As part of the Orvis Company effort to keep us sane through yet another bloody lockdown I am delighted to be taking part in their Fish in the Reads when a famous author (their words not mine!) reads an extract from a book they have written.


It is no bad place to be, sandwiched as I am between similar events with David Profumo and Charles Rangeley-Wilson, but it does create a problem for me. I have absolutely no idea which section to read from Life of a Chalkstream. Can you help me? If you have a particular favourite part of the book, do drop me an email with your nomination.

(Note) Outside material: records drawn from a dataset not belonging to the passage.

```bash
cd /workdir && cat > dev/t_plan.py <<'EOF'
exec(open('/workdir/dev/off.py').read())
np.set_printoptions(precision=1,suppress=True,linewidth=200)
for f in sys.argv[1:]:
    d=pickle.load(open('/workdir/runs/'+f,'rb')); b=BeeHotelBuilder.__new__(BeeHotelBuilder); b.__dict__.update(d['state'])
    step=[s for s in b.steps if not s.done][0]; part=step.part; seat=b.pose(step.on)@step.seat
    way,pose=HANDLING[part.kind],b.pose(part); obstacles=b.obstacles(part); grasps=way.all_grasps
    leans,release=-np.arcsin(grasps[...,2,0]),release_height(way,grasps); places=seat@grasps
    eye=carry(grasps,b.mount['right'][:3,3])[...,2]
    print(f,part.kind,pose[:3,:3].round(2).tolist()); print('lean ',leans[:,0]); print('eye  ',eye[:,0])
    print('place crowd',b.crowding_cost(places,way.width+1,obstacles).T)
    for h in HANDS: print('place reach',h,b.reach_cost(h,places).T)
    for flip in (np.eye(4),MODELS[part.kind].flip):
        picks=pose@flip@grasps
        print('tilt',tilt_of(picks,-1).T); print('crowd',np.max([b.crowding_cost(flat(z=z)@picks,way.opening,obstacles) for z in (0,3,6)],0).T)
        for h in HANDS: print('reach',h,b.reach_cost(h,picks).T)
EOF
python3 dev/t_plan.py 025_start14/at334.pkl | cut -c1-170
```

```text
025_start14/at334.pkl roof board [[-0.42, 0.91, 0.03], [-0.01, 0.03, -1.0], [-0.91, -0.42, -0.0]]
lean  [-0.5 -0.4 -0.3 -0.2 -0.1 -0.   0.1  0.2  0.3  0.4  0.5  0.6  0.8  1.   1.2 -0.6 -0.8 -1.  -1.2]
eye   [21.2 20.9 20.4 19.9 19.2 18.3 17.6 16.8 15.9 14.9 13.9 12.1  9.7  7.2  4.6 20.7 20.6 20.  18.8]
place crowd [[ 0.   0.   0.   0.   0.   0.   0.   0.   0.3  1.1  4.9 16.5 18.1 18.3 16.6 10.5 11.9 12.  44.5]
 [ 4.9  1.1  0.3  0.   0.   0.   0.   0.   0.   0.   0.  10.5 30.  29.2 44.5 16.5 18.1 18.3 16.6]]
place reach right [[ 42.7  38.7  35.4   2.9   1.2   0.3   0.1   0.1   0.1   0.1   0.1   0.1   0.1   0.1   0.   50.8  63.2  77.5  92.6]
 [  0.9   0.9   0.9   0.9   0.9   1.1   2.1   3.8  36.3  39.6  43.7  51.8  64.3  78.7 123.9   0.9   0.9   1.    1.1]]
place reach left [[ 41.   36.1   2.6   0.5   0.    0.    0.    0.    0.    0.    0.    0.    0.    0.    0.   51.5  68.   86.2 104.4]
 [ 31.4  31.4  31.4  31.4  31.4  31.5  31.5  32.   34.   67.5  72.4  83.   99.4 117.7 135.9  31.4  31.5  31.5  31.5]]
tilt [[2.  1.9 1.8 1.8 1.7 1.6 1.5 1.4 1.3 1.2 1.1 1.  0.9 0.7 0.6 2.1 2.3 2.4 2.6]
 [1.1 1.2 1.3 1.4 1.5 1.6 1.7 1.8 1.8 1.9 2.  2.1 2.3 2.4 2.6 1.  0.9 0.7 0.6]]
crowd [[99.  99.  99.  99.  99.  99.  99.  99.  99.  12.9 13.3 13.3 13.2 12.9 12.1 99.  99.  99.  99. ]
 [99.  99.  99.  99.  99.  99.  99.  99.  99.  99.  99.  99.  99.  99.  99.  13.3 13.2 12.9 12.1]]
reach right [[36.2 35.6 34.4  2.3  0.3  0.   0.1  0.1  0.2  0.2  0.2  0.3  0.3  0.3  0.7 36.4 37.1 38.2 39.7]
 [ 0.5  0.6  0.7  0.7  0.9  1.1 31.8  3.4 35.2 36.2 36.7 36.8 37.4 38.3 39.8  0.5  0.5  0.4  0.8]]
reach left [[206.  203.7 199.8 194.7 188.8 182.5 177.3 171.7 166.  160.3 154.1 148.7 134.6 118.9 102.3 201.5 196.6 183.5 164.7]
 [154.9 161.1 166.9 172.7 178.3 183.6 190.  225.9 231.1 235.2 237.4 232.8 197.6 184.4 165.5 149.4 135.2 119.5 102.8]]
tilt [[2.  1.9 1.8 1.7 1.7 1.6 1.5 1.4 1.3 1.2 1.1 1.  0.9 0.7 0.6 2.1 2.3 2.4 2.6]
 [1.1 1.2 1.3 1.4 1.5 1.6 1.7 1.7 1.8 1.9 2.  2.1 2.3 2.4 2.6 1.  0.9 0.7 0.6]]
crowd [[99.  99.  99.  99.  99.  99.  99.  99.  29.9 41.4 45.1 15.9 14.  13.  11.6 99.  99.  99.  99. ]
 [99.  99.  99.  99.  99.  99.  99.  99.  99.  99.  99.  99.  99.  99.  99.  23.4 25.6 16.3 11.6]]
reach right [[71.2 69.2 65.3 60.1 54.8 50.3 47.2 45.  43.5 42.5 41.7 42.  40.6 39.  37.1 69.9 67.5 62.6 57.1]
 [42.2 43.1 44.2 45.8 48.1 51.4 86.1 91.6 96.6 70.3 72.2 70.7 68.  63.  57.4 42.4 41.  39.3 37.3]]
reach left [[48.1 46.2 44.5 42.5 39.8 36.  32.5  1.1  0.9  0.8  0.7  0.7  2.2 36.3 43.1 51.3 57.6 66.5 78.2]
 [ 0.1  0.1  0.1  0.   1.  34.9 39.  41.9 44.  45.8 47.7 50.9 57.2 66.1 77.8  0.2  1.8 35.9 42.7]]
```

You will need to register in advance with Orvis via the Eventbrite ticket site (it is free) to join me for Fish in the Reads at 7pm on March 4. Click here....



Hero or Villain? The series continues


This was certainly our most lively debate to date though, thanks to an unexpectedly dodgy internet connection, I was unable to participate in the first half. However, kudos to my co-conspirator Charles Jardine who rescued the entire hour with a magnificently adjudicated extended Q&A.


I think the summary of the discussion, if you exclude the extreme outliers on either side of the debate, is that we regard stocking as a necessary component of managed rivers. However, you can judge the mood for yourself by watching on You Tube or listen to the podcast.


Next up is Hero or Villain? The north/south divide. In inviting comparisons between the relative merits of each are we doing our sport a disservice? Is there an angling red wall? Are we culturally different breeds? Is it all about cost? What can we teach each other? Where do/did the famous anglers live? Or is there really no difference?


As ever we will be live at 11am on the last Friday in the month, February 26th. And joining us this time on the panel from ‘the north’ will be accomplished fishing guides Marina Gibson and Phillippa Hake. If you have registered previously you will automatically receive a Zoom link 24 hours prior. Otherwise, register here to take part.


PS In post-debate correspondence Paul Kenyon from Devon sent me this interesting video he made that usefully illustrates the inverted pyramid of brown trout sizes in an all-wild river. 



World Fly Fishing Day


World Fly Fishing Day is coming on 21st June! It is the creation of Italian fly fisher Osvaldo Galizia who says, “WFF Day aims to be a special day for fly fishermen (sic) all around the world, celebrating the art of fly fishing.”


I am sure something has been lost in translation (surely, he means fly fishers?) but otherwise this has to be an initiative to be applauded especially when launched in the depth of a pandemic crisis. Details of the events are yet to be finalised but register your support by joining the WFF Day Facebook page which already has over 1,000 members.


I’ll keep you posted as well. Here is the Facebook link....




This week questions loosely based on topics mentioned in the Newsletter to confound, dismay or delight.


1) The robin has an orange breast but is called a red breast. Why?


2) When was the first series River Monsters broadcast?


3) Which famous painting was stolen from the National Gallery of Norway on this day in 1994?



Have a good weekend.



Best wishes,



Simon Cooper

Founder & Managing




Quiz answers:


1) In the 14th century, when the robin was first named, there was no word for orange in the English language.

2) 2009. Since then there have been 10 series and 103 episodes, all presented by Jeremy Wade.